Intervention de Mathilde Panot

Séance en hémicycle du mardi 31 mars 2020 à 15h00
Questions au gouvernement — Approvisionnement en médicaments

Photo issue du site de l'Assemblée nationale ou de WikipediaMathilde Panot :

Monsieur le Premier ministre, « dans mon hôpital, nous avons trois jours de stock d'anesthésiques. On doit choisir les patients admis dans notre service, en fonction de leur probabilité de s'en sortir. Mais si on en venait à ne plus soigner ou à mal soigner ceux qui peuvent s'en sortir, ce serait vraiment terrible ». Voici la souffrance insupportable des soignants. Ils manquent de tout : de masques, de lits, de personnels, de respirateurs, de tests et maintenant de médicaments.
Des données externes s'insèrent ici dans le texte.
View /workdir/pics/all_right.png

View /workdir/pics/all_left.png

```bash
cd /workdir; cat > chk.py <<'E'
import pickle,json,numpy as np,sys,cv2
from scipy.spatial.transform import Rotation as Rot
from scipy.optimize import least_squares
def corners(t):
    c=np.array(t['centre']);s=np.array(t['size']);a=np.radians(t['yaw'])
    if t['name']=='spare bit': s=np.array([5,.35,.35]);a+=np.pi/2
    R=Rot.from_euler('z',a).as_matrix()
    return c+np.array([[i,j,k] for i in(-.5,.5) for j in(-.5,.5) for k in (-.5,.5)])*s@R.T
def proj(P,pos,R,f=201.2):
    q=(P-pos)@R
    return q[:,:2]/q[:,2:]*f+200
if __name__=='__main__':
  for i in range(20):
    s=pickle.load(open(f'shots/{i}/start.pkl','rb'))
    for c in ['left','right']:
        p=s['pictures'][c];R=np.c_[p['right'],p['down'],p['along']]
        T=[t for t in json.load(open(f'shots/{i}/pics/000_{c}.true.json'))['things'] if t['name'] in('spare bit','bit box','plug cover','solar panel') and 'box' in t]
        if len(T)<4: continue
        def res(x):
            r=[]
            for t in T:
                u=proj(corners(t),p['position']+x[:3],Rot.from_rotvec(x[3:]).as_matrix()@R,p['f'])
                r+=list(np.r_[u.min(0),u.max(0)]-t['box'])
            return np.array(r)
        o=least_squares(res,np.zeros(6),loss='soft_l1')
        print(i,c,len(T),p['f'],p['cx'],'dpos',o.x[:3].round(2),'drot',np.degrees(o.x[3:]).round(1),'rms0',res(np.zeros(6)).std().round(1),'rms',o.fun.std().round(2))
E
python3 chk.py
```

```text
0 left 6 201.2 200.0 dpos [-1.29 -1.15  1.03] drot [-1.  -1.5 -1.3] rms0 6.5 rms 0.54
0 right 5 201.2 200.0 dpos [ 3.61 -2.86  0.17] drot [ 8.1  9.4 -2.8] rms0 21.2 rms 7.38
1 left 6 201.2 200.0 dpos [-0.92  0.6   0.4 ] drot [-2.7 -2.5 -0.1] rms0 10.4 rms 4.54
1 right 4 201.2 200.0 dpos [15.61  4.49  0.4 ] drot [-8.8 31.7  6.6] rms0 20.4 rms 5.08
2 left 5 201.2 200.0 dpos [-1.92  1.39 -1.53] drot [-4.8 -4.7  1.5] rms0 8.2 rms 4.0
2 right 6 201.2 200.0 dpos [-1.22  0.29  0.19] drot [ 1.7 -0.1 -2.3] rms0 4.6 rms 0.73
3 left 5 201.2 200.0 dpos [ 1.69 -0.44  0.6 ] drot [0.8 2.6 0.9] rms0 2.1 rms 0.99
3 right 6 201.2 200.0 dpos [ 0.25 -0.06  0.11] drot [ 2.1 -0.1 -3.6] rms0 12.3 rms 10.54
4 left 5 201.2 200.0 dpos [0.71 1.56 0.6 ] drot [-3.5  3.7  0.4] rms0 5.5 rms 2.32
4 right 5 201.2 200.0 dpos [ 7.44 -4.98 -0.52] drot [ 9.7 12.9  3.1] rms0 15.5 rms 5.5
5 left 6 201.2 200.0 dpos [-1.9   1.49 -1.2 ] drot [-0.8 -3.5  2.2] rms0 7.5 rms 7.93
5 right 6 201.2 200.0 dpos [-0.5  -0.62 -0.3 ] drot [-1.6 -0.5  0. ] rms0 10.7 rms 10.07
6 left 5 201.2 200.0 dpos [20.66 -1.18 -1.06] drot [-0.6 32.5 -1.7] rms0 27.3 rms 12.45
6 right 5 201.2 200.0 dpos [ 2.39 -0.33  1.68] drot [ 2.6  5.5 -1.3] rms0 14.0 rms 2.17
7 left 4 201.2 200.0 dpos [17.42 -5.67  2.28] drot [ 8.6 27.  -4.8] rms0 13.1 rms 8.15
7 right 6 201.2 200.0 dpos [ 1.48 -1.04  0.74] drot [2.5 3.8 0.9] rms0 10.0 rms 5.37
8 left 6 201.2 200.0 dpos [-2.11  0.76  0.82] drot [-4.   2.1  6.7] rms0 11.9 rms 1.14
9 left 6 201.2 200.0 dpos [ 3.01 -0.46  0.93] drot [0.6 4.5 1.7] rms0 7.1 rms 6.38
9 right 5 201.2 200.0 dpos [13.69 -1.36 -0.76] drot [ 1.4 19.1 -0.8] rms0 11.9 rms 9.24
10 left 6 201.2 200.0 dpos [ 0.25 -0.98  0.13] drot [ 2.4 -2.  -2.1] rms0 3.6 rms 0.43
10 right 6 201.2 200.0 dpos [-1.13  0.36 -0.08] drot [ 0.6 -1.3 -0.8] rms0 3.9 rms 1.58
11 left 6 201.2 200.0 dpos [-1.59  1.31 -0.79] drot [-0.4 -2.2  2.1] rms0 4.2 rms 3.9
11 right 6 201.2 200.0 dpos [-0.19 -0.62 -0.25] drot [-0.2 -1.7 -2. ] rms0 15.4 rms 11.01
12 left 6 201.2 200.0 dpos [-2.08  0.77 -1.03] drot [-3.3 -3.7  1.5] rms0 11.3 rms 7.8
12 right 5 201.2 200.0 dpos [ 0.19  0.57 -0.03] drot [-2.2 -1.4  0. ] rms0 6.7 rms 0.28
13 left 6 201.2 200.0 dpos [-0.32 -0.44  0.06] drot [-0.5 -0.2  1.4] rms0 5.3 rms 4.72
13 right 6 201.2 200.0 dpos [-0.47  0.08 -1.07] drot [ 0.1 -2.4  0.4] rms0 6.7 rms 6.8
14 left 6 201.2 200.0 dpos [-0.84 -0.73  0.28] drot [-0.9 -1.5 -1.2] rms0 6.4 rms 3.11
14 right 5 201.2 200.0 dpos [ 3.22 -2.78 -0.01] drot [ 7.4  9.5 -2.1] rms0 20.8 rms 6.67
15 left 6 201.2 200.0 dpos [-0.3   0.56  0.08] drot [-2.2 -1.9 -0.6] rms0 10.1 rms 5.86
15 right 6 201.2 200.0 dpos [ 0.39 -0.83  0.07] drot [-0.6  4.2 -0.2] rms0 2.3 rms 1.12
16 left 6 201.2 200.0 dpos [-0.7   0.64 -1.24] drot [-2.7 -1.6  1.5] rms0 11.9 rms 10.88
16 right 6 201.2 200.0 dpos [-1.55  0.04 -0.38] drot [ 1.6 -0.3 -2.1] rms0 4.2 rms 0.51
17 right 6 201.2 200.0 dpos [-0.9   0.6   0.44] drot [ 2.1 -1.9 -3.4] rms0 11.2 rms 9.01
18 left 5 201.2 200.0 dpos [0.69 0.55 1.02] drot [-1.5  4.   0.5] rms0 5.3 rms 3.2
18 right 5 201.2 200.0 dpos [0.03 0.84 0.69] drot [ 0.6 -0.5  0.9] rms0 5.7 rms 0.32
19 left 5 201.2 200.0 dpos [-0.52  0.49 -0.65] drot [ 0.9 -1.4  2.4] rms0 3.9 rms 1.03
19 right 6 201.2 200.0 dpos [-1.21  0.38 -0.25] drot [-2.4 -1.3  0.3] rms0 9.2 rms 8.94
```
Ils manquent de curares, indispensables pour relaxer les muscles lors d'intubation de patients ; de sédatifs pour les personnes en réanimation ; de morphine ; d'antibiotiques.

Une catastrophe dans la catastrophe. Le manque de médicaments, c'est l'impossibilité de mettre sous respirateur toutes les personnes qui devraient l'être. Ce sont des gens qui vont mourir d'étouffement à cause de douleurs alors qu'on aurait pu les sauver. On ne parle pas de semaines pour une rupture totale de certains de ces médicaments, mais de jours. Vous demandez déjà aux hospitaliers de limiter l'usage de la morphine. La pénurie est déjà là.

Vous avez été alerté la semaine dernière par le président de la commission médicale de l'Assistance publique-Hôpitaux de Paris, l'AP-HP, comme par l'Observatoire de la transparence dans les politiques du médicament. Sans réponse.

Votre gestion de crise, monsieur le Premier ministre, c'est une gestion de la pénurie. Lors de votre conférence de presse, vous avez affirmé : « Dès que nous aurons le sentiment que la réquisition est nécessaire, il sera procédé à des réquisitions. » N'avez-vous toujours pas le sentiment de l'urgence ? Nous avons en France le savoir-faire. Qu'attendez-vous pour réquisitionner les moyens de production pour fournir ces médicaments indispensables ? Qu'attendez-vous pour nationaliser Luxfer, dernière usine en Europe à produire des bouteilles d'oxygène médical, ou Famar, qui fabrique douze médicaments d'intérêt thérapeutique majeur ?

Chaque heure compte pour prendre ces décisions vitales. Coordonner la production, réquisitionner les entreprises nécessaires, impliquer les travailleurs concernés, c'est ce que nous appelons la planification sanitaire.

Nous en sommes là aujourd'hui parce que la loi du marché a eu le dernier mot : il y a trente ans, 80 % des médicaments étaient produits en Europe ; aujourd'hui, c'est 20 %.

Organisez le retour de l'État, monsieur le Premier ministre. Nationalisez, réquisitionnez – ou bien laissez-nous faire ! Sans quoi vous aurez des comptes à rendre pour un naufrage.